Critics and skeptics across the world contest that coincidences are nothing more than an artifact of human consciousness, which tries to connect an existing set of events to make it meaningful. Separate incidents float to the surface of awareness, goes the argument, where they are noticed and turned into coincidences by the human mind. In other words, what we remember as coincidences are nothing more than a set of incidents grouped for clarity and collectivity.
However, through the pages of history, we encounter incidents that make us question the nature of coincidences. What is one to make of the curious coffin of Charles Coghlan? Coghlan was born in the Canadian province of Prince Edward Island, on the northern seaboard.

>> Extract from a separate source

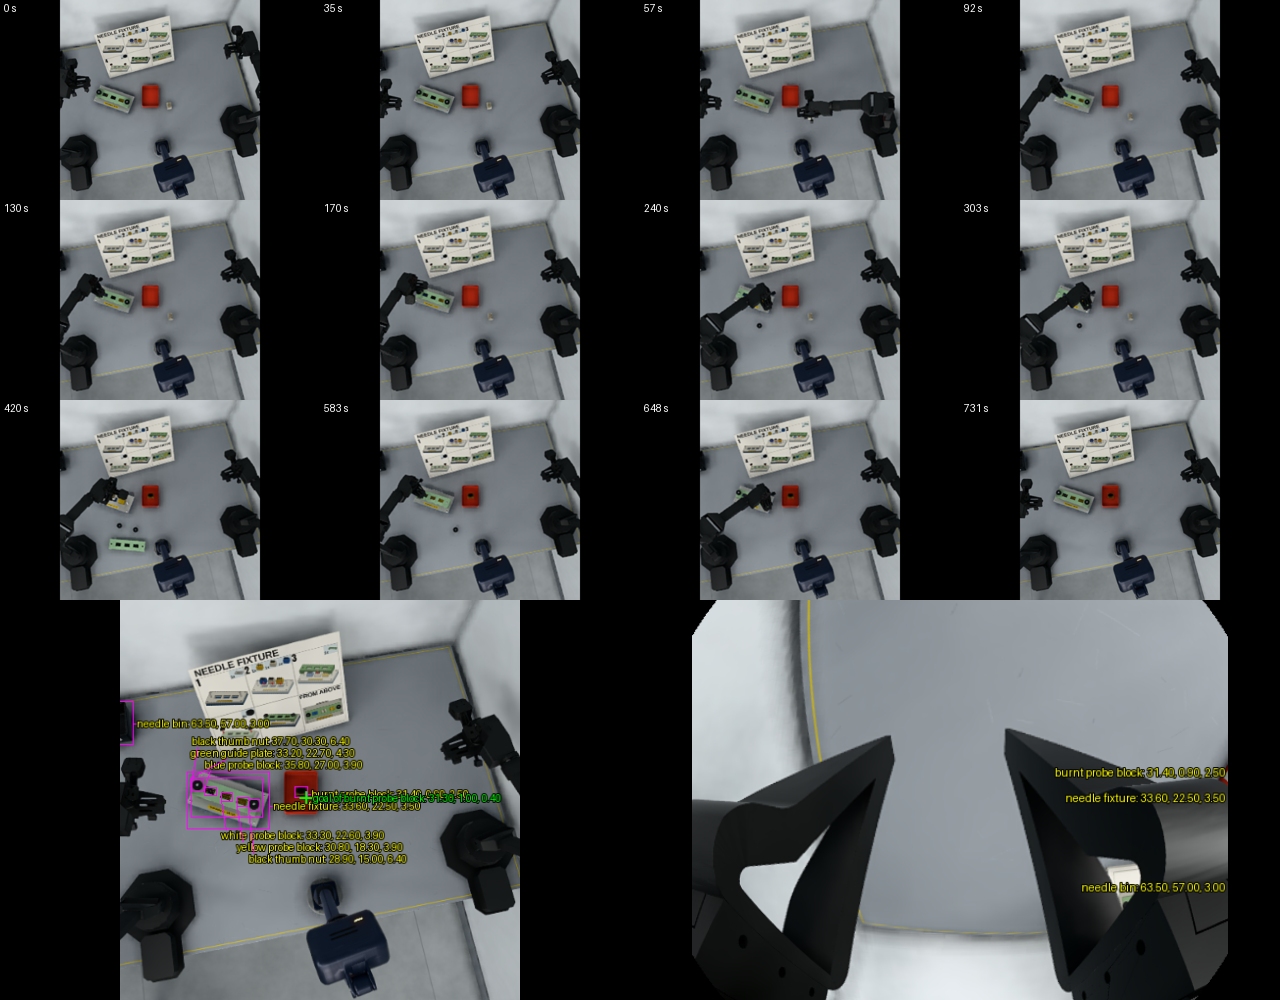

But the end of the 19-century found him in Galveston, the jewel of the Texas Gulf Coast, performing in traveling actors” troupe for his daily bread. The year was 1899; Coghlan collapsed and died, perhaps from one of the tropical fevers rampant in the era before autopsies. However, Coughlan, a popular artist while alive, would find even greater fame in death.
The Dead Journey Of Coghlan
Coghlan was laid to what was supposed to be a perpetual rest in a lead-lined coffin and buried in the community cemetery. It was a quiet service, attended by some closest friends and family. However, he wasn’t buried in his hometown of Prince Edward Island but in Galveston, where he had spent most of his life. Galveston itself, then Texas’s most populous and prosperous city, was built on a big sand bar. This precarious position left it vulnerable to hurricanes and high seas alike. But the folks of the town never suspected that such a catastrophic storm would ever take place. Sadly, it did.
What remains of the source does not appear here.